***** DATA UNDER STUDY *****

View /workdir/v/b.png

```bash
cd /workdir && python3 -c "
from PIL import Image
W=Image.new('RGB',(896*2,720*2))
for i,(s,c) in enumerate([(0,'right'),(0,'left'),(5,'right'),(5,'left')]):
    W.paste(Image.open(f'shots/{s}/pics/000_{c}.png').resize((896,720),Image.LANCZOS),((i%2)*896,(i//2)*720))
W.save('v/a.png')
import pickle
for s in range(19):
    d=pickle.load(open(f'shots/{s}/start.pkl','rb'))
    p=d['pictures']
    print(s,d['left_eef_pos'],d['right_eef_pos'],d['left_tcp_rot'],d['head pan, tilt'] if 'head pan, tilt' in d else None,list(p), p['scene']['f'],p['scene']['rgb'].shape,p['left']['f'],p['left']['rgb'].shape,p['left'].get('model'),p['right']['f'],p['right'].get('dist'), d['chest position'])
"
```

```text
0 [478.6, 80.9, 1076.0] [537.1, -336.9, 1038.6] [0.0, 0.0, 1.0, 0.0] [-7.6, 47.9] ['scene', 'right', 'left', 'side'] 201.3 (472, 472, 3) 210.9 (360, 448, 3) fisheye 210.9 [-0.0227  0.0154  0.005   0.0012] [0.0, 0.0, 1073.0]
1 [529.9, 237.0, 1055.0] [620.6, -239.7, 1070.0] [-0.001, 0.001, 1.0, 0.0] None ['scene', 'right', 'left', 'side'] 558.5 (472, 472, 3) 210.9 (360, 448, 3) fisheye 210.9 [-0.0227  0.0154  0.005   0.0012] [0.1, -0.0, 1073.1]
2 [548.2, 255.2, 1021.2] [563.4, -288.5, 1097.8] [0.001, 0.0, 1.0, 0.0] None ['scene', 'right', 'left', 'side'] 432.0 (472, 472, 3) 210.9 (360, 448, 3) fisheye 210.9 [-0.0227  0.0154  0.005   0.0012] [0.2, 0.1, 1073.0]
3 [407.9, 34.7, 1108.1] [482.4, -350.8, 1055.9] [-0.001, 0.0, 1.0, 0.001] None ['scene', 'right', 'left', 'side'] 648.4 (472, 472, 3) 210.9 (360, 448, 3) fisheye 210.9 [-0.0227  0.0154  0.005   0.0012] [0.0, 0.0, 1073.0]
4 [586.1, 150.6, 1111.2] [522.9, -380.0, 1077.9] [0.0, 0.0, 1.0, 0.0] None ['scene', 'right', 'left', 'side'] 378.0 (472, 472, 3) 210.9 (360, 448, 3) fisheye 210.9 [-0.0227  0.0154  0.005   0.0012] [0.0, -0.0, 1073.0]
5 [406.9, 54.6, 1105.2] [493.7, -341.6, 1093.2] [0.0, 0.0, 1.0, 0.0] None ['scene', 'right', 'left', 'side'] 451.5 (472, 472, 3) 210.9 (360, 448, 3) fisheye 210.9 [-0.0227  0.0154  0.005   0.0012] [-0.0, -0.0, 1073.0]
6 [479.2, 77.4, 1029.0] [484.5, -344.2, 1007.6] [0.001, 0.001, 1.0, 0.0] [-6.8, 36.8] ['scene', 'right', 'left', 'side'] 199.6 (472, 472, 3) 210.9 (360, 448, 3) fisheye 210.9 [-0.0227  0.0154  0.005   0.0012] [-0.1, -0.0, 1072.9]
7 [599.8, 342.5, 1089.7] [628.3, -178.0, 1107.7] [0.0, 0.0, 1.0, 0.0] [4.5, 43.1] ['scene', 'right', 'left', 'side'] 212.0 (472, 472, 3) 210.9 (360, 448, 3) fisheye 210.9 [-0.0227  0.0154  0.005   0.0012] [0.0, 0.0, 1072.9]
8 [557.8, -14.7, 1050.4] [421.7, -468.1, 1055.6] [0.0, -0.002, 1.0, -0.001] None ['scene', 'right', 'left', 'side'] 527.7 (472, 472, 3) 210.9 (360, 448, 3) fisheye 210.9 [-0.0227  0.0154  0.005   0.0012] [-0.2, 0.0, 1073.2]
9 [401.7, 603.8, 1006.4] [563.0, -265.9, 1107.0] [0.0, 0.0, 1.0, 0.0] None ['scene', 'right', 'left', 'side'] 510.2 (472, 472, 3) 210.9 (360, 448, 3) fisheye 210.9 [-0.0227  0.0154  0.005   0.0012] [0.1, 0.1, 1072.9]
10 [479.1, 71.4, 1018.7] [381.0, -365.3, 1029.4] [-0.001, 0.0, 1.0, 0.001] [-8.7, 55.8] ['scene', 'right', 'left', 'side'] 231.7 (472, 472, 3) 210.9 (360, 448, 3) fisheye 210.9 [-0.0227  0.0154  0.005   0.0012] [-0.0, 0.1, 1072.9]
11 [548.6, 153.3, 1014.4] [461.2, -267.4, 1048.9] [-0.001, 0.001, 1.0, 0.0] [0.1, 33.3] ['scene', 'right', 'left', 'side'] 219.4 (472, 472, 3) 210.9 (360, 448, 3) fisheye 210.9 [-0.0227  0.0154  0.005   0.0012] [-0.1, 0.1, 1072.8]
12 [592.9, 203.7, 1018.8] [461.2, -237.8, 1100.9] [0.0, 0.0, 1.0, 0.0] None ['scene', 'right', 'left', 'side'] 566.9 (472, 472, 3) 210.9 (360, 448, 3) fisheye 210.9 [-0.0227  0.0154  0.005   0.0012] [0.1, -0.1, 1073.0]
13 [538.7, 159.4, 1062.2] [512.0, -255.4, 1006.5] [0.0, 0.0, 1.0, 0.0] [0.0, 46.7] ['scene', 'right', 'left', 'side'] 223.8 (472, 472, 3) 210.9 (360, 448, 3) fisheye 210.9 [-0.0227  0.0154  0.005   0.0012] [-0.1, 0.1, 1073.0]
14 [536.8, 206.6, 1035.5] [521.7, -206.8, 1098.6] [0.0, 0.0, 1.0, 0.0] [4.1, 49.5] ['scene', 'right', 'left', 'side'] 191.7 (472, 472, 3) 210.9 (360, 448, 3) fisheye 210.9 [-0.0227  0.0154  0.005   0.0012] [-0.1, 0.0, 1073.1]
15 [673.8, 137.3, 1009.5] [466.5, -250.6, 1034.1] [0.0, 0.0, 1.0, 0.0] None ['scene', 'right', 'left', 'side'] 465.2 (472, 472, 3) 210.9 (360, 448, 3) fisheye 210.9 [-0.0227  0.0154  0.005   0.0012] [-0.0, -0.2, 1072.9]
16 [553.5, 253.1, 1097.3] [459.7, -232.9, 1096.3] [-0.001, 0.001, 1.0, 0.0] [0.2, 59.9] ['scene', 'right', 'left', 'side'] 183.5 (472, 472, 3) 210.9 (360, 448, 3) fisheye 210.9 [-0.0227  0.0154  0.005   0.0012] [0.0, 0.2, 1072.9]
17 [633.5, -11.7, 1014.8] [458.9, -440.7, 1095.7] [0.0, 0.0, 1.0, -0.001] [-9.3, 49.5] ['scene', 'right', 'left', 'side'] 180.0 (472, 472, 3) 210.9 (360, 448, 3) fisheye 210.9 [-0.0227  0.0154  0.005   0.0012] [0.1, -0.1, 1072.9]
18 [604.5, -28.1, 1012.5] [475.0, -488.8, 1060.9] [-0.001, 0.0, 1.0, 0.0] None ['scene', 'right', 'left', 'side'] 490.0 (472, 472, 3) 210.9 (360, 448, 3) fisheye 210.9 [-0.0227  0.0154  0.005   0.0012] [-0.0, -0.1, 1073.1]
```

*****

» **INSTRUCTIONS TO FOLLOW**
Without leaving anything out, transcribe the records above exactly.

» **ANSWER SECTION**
View /workdir/v/b.png

```bash
cd /workdir && python3 -c "
from PIL import Image
W=Image.new('RGB',(896*2,720*2))
for i,(s,c) in enumerate([(0,'right'),(0,'left'),(5,'right'),(5,'left')]):
    W.paste(Image.open(f'shots/{s}/pics/000_{c}.png').resize((896,720),Image.LANCZOS),((i%2)*896,(i//2)*720))
W.save('v/a.png')
import pickle
for s in range(19):
    d=pickle.load(open(f'shots/{s}/start.pkl','rb'))
    p=d['pictures']
    print(s,d['left_eef_pos'],d['right_eef_pos'],d['left_tcp_rot'],d['head pan, tilt'] if 'head pan, tilt' in d else None,list(p), p['scene']['f'],p['scene']['rgb'].shape,p['left']['f'],p['left']['rgb'].shape,p['left'].get('model'),p['right']['f'],p['right'].get('dist'), d['chest position'])
"
```

```text
0 [478.6, 80.9, 1076.0] [537.1, -336.9, 1038.6] [0.0, 0.0, 1.0, 0.0] [-7.6, 47.9] ['scene', 'right', 'left', 'side'] 201.3 (472, 472, 3) 210.9 (360, 448, 3) fisheye 210.9 [-0.0227  0.0154  0.005   0.0012] [0.0, 0.0, 1073.0]
1 [529.9, 237.0, 1055.0] [620.6, -239.7, 1070.0] [-0.001, 0.001, 1.0, 0.0] None ['scene', 'right', 'left', 'side'] 558.5 (472, 472, 3) 210.9 (360, 448, 3) fisheye 210.9 [-0.0227  0.0154  0.005   0.0012] [0.1, -0.0, 1073.1]
2 [548.2, 255.2, 1021.2] [563.4, -288.5, 1097.8] [0.001, 0.0, 1.0, 0.0] None ['scene', 'right', 'left', 'side'] 432.0 (472, 472, 3) 210.9 (360, 448, 3) fisheye 210.9 [-0.0227  0.0154  0.005   0.0012] [0.2, 0.1, 1073.0]
3 [407.9, 34.7, 1108.1] [482.4, -350.8, 1055.9] [-0.001, 0.0, 1.0, 0.001] None ['scene', 'right', 'left', 'side'] 648.4 (472, 472, 3) 210.9 (360, 448, 3) fisheye 210.9 [-0.0227  0.0154  0.005   0.0012] [0.0, 0.0, 1073.0]
4 [586.1, 150.6, 1111.2] [522.9, -380.0, 1077.9] [0.0, 0.0, 1.0, 0.0] None ['scene', 'right', 'left', 'side'] 378.0 (472, 472, 3) 210.9 (360, 448, 3) fisheye 210.9 [-0.0227  0.0154  0.005   0.0012] [0.0, -0.0, 1073.0]
5 [406.9, 54.6, 1105.2] [493.7, -341.6, 1093.2] [0.0, 0.0, 1.0, 0.0] None ['scene', 'right', 'left', 'side'] 451.5 (472, 472, 3) 210.9 (360, 448, 3) fisheye 210.9 [-0.0227  0.0154  0.005   0.0012] [-0.0, -0.0, 1073.0]
6 [479.2, 77.4, 1029.0] [484.5, -344.2, 1007.6] [0.001, 0.001, 1.0, 0.0] [-6.8, 36.8] ['scene', 'right', 'left', 'side'] 199.6 (472, 472, 3) 210.9 (360, 448, 3) fisheye 210.9 [-0.0227  0.0154  0.005   0.0012] [-0.1, -0.0, 1072.9]
7 [599.8, 342.5, 1089.7] [628.3, -178.0, 1107.7] [0.0, 0.0, 1.0, 0.0] [4.5, 43.1] ['scene', 'right', 'left', 'side'] 212.0 (472, 472, 3) 210.9 (360, 448, 3) fisheye 210.9 [-0.0227  0.0154  0.005   0.0012] [0.0, 0.0, 1072.9]
8 [557.8, -14.7, 1050.4] [421.7, -468.1, 1055.6] [0.0, -0.002, 1.0, -0.001] None ['scene', 'right', 'left', 'side'] 527.7 (472, 472, 3) 210.9 (360, 448, 3) fisheye 210.9 [-0.0227  0.0154  0.005   0.0012] [-0.2, 0.0, 1073.2]
9 [401.7, 603.8, 1006.4] [563.0, -265.9, 1107.0] [0.0, 0.0, 1.0, 0.0] None ['scene', 'right', 'left', 'side'] 510.2 (472, 472, 3) 210.9 (360, 448, 3) fisheye 210.9 [-0.0227  0.0154  0.005   0.0012] [0.1, 0.1, 1072.9]
10 [479.1, 71.4, 1018.7] [381.0, -365.3, 1029.4] [-0.001, 0.0, 1.0, 0.001] [-8.7, 55.8] ['scene', 'right', 'left', 'side'] 231.7 (472, 472, 3) 210.9 (360, 448, 3) fisheye 210.9 [-0.0227  0.0154  0.005   0.0012] [-0.0, 0.1, 1072.9]
11 [548.6, 153.3, 1014.4] [461.2, -267.4, 1048.9] [-0.001, 0.001, 1.0, 0.0] [0.1, 33.3] ['scene', 'right', 'left', 'side'] 219.4 (472, 472, 3) 210.9 (360, 448, 3) fisheye 210.9 [-0.0227  0.0154  0.005   0.0012] [-0.1, 0.1, 1072.8]
12 [592.9, 203.7, 1018.8] [461.2, -237.8, 1100.9] [0.0, 0.0, 1.0, 0.0] None ['scene', 'right', 'left', 'side'] 566.9 (472, 472, 3) 210.9 (360, 448, 3) fisheye 210.9 [-0.0227  0.0154  0.005   0.0012] [0.1, -0.1, 1073.0]
13 [538.7, 159.4, 1062.2] [512.0, -255.4, 1006.5] [0.0, 0.0, 1.0, 0.0] [0.0, 46.7] ['scene', 'right', 'left', 'side'] 223.8 (472, 472, 3) 210.9 (360, 448, 3) fisheye 210.9 [-0.0227  0.0154  0.005   0.0012] [-0.1, 0.1, 1073.0]
14 [536.8, 206.6, 1035.5] [521.7, -206.8, 1098.6] [0.0, 0.0, 1.0, 0.0] [4.1, 49.5] ['scene', 'right', 'left', 'side'] 191.7 (472, 472, 3) 210.9 (360, 448, 3) fisheye 210.9 [-0.0227  0.0154  0.005   0.0012] [-0.1, 0.0, 1073.1]
15 [673.8, 137.3, 1009.5] [466.5, -250.6, 1034.1] [0.0, 0.0, 1.0, 0.0] None ['scene', 'right', 'left', 'side'] 465.2 (472, 472, 3) 210.9 (360, 448, 3) fisheye 210.9 [-0.0227  0.0154  0.005   0.0012] [-0.0, -0.2, 1072.9]
16 [553.5, 253.1, 1097.3] [459.7, -232.9, 1096.3] [-0.001, 0.001, 1.0, 0.0] [0.2, 59.9] ['scene', 'right', 'left', 'side'] 183.5 (472, 472, 3) 210.9 (360, 448, 3) fisheye 210.9 [-0.0227  0.0154  0.005   0.0012] [0.0, 0.2, 1072.9]
17 [633.5, -11.7, 1014.8] [458.9, -440.7, 1095.7] [0.0, 0.0, 1.0, -0.001] [-9.3, 49.5] ['scene', 'right', 'left', 'side'] 180.0 (472, 472, 3) 210.9 (360, 448, 3) fisheye 210.9 [-0.0227  0.0154  0.005   0.0012] [0.1, -0.1, 1072.9]
18 [604.5, -28.1, 1012.5] [475.0, -488.8, 1060.9] [-0.001, 0.0, 1.0, 0.0] None ['scene', 'right', 'left', 'side'] 490.0 (472, 472, 3) 210.9 (360, 448, 3) fisheye 210.9 [-0.0227  0.0154  0.005   0.0012] [-0.0, -0.1, 1073.1]
```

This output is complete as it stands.